The former South Carolina governor responded to days of attacks by Trump, telling a crowd on Monday morning to check “every single thing” that he had said about her.
“I have seen all of the commercials that you have seen, and I have seen the mail that you have been reading, and every single thing that Donald Trump has said, or put on TV, has been a lie,” Haley said at a veterans’ hall in Franklin, New Hampshire. “Check with the fact checkers, every single thing.”
Her broadside came in a final day of frantic campaigning just a day ahead of the primary, as the former US ambassador raced to close a wide polling gap.
The battle between the two has turned nasty, after Trump described her as a “birdbrain” and referred to Haley, the daughter of Indian immigrants, as “Nimra” — a misspelling of her birth name Nimarata.
Trump has also claimed falsely that Haley could be ineligible for the presidency, reviving the “birther” conspiracy theories he propagated about Barack Obama.
Haley and her allies are betting that she can defeat Trump by winning over moderate Republicans, as well as the independent voters who make up a large share of the New Hampshire electorate and can choose to participate in the Republican primary.
The latest FiveThirtyEight average of opinion polls have confirmed her as the race’s underdog, showing Trump with the support of almost 51 per cent of likely New Hampshire primary voters. Haley was on 37 per cent.

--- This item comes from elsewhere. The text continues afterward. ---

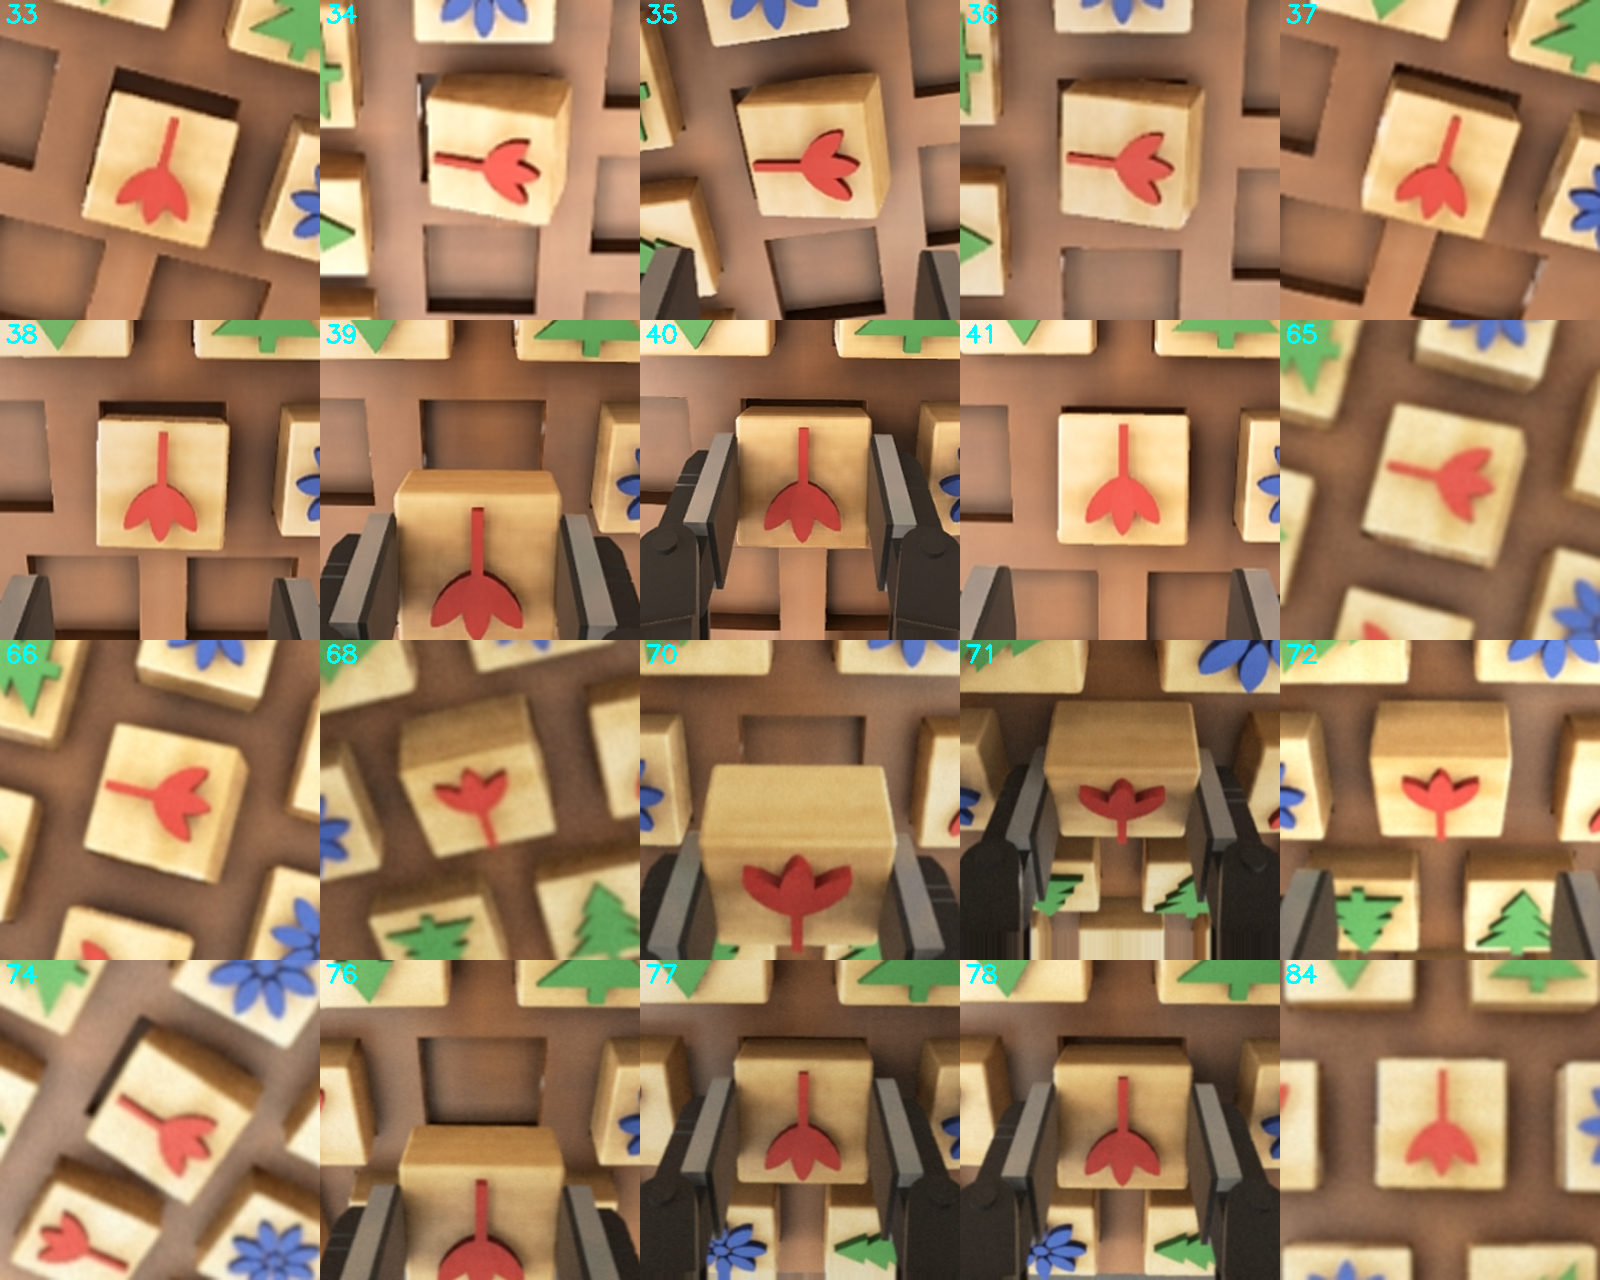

On top of his polling lead, Trump has also won endorsements from former primary rivals Ron DeSantis, the Florida governor who dropped his bid on Sunday, North Dakota governor Doug Burgum, Senator Tim Scott, and biotech entrepreneur Vivek Ramaswamy. Marco Rubio and Ted Cruz, two other Republican senators, have also endorsed him.
But Haley dismissed the endorsements on Monday, saying that while she had “watched the political class line up with Donald Trump”, she had “fought the political class all of my life”. She also rejected calls to drop her bid for the nomination.
“I have watched the entire media elite, yesterday and today, say that I should drop out for the good of the country to support Donald Trump,” Haley said, prompting boos from the crowd in Franklin.
“America doesn’t do coronations, we believe in choices,” she said. “Let’s show all of the media class and the political class that we have got a different plan in mind.”
Many voters in Franklin seemed receptive to Haley’s message — and predicted she would defy the polls.
Brad Marshall, an 80-year-old registered Republican from nearby Boscawen, said Haley had “momentum” and that New Hampshire voters had thrown up surprise results in the past.
“New Hampshire, the ‘Live free or die state’ — you don’t know where it’s going to go,” Marshall said, referring to the state’s motto. “There has been more than one surprise candidate [to win here].”
Paula Cowie, a reporter for the New Hampshire Union Leader, a local newspaper, agreed, saying many independents in the state were “very angry with Trump” and “urging each other to get out and make a difference”.
“I think there is a very, very rebellious part of New Hampshire that is going to come out and roar tomorrow, and Trump is not going to be very happy,” she added.